McGettigan perceives expedience here: universities are very independent, institutionally, and that’s a problem when the market starts to fail (and it is failing: a truly tragic sidebar is that it’s not working out for students either, and some universities are hitting 30% dropout rates after the first year. Maintenance grants haven’t kept pace with inflation, and students just can’t afford to stay). “Culture wars do distract from market failure,” he says, “and leave the impression that the market failure was a result of misplaced priorities.”
All that would definitely be bad – cynical, self-sabotaging, philistine. But there’s another possibility that is worse: that culture wars aren’t being fought to destroy the humanities – rather that humanities are being destroyed because they’re incredibly inconvenient to authoritarianism, representing as they do “a pedagogical practice that calls students beyond themselves, embraces the ethical imperative for them to care for others, embrace historical memory, work to dismantle structures of domination, and to become subjects rather than objects of history, politics, and power”.
That’s from Critical Pedagogy in the Age of Fascist Politics by the American academic Henry Giroux, and I mention it not to freak anyone out, merely to note how striking the similarities are between rhetorical and financial attacks on the arts and humanities in the US and in the UK. You can read about the crisis in the creative writing degree at the University of Florida and swap out only one or two words (“semester”, plus the name of the president) and you could be reading about Goldsmiths.

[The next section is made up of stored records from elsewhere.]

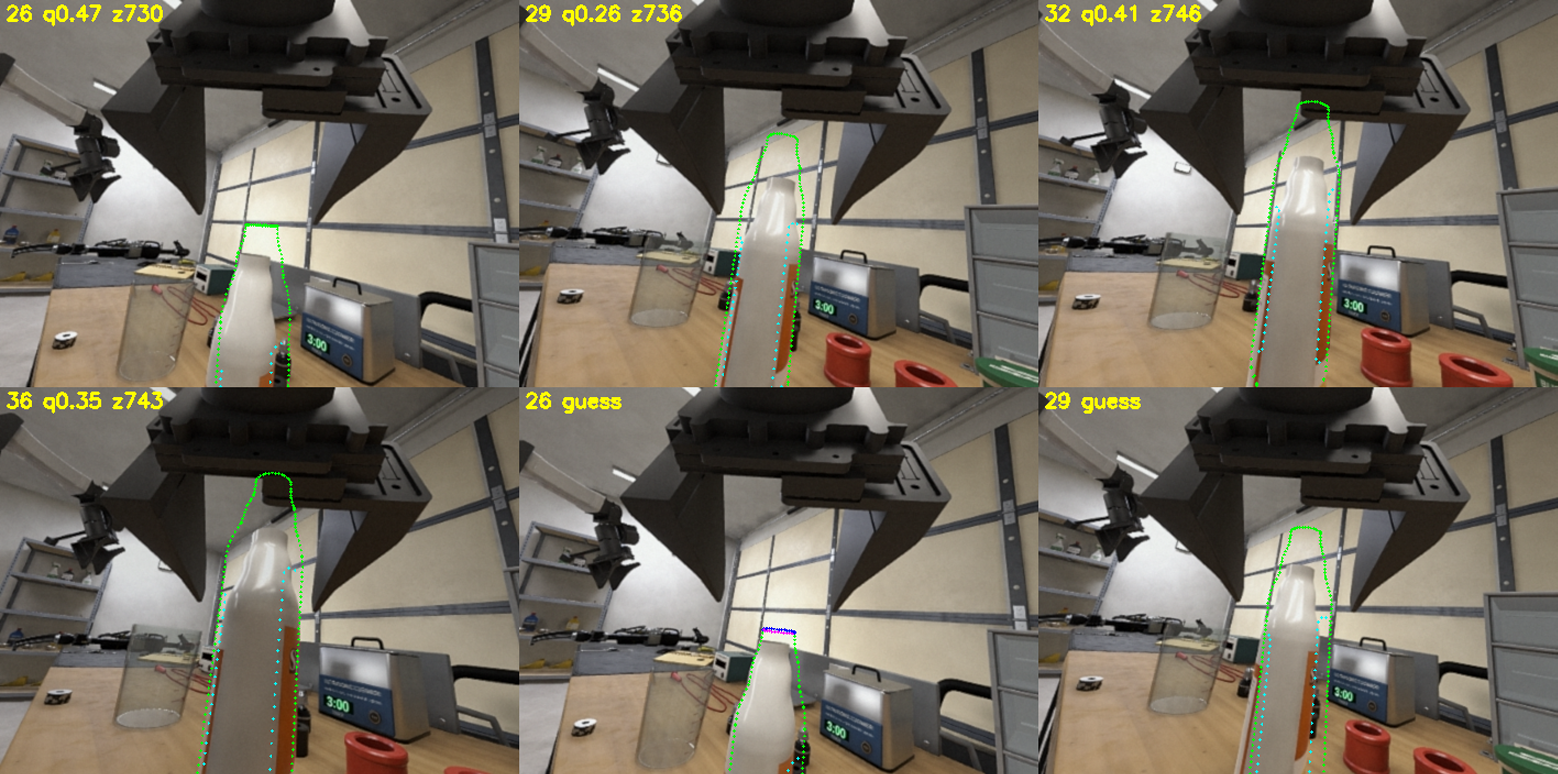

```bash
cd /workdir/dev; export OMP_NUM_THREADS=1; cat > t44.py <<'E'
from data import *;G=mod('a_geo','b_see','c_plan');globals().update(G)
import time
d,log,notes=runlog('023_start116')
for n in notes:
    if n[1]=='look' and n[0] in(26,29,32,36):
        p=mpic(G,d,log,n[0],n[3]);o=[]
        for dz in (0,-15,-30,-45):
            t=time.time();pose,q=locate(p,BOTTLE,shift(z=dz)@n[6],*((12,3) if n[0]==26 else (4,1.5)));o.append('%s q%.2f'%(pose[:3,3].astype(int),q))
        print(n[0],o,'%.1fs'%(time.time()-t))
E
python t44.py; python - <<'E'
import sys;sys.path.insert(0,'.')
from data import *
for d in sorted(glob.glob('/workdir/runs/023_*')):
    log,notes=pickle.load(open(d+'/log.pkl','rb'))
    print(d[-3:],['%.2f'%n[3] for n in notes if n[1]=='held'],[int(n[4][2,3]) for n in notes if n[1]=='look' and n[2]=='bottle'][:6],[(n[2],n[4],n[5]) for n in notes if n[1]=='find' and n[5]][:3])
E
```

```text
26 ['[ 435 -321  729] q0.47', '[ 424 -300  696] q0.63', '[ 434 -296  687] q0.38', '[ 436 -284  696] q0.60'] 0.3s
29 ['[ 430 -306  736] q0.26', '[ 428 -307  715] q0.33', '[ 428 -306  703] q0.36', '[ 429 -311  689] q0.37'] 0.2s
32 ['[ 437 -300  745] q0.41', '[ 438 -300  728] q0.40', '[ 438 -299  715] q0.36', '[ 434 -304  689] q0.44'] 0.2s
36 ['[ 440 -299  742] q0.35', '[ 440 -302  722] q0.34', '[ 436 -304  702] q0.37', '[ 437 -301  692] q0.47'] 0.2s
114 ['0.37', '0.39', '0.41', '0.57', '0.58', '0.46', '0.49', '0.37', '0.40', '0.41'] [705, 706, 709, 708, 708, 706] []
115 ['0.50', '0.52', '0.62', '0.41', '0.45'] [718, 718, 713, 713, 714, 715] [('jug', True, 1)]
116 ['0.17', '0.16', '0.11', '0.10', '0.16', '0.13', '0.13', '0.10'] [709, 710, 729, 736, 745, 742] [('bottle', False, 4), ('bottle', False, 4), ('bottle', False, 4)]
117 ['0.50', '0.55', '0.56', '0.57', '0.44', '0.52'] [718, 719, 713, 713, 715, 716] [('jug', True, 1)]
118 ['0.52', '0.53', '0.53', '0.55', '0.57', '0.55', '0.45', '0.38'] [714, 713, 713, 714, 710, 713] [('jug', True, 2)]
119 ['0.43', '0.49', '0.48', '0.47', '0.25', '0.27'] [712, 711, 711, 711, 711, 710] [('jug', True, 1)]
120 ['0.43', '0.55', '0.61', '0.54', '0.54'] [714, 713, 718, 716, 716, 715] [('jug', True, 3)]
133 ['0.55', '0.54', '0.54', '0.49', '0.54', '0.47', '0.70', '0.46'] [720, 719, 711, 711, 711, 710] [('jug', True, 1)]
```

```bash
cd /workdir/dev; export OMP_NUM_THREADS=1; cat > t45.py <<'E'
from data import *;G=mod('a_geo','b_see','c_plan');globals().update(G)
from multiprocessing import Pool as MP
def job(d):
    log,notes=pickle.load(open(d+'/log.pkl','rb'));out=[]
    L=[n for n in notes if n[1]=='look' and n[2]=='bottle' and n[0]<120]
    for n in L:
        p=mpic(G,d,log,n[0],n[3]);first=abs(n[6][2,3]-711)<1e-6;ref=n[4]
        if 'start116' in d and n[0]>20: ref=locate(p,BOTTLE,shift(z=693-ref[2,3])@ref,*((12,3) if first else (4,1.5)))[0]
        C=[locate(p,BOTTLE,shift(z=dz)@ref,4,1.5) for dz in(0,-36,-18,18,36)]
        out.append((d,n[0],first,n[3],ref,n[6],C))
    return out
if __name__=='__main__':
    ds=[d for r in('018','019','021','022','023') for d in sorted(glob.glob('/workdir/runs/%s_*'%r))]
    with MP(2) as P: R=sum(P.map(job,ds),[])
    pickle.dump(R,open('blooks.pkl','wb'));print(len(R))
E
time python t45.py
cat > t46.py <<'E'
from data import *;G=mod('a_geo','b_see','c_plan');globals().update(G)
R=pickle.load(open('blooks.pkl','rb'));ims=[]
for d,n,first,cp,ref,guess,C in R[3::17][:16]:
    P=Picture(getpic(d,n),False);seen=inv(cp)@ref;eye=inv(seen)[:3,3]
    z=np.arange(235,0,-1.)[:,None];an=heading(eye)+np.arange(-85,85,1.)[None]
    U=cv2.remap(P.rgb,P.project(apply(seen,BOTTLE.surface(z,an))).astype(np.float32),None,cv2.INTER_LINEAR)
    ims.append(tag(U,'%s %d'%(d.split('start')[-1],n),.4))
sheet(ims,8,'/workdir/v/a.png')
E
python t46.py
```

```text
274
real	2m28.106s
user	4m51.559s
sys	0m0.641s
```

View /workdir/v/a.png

Related: ‘Cultural and social vandalism’: job cut plans at Goldsmiths attacked
In fact, the students protesting about Gaza at Goldsmiths are also passionately opposed to the mass redundancies, and many of the staff were involved, non-residentially, with the occupation – teach-ins, coming to guest lectures, supportive vibes. But there’s a deeper connective logic, common to student protest throughout history. MacRae, when the occupation began, was working on a soundscape about the Tiananmen Square massacre, where her father had witnessed the occupation of the square and subsequent shootings of students and civilians. “Did they get what they wanted?” she says. “Of course not. But for a few months, the whole city was in a state of anarchy in a beautiful way, and people still remember that feeling.”
When you embark on an education that cannot obviously be commodified, that doesn’t translate into earnings, it is a way of saying (and believing) that your mind’s value to society is innate. Politics is your business because you are its business. You are the keeper of ideas, historical memory, compassion, context, hope, that the market cannot understand and authoritarianism cannot stomach.
Back in February, one (anonymous) academic was in a meeting at which some of the senior management team wanted to get the students arrested. “Can you imagine?” they said. “Calling the police on your own students? At Goldsmiths?” That was outvoted, but the ludicrousness hangs in the air.
Can you imagine? Trying to hollow out the arts and humanities? In the UK, where it’s one of the few things we’re good at? (No offence, scientists: you’re good too.) You don’t have to imagine it – you can see it. But I don’t think it’s a done deal.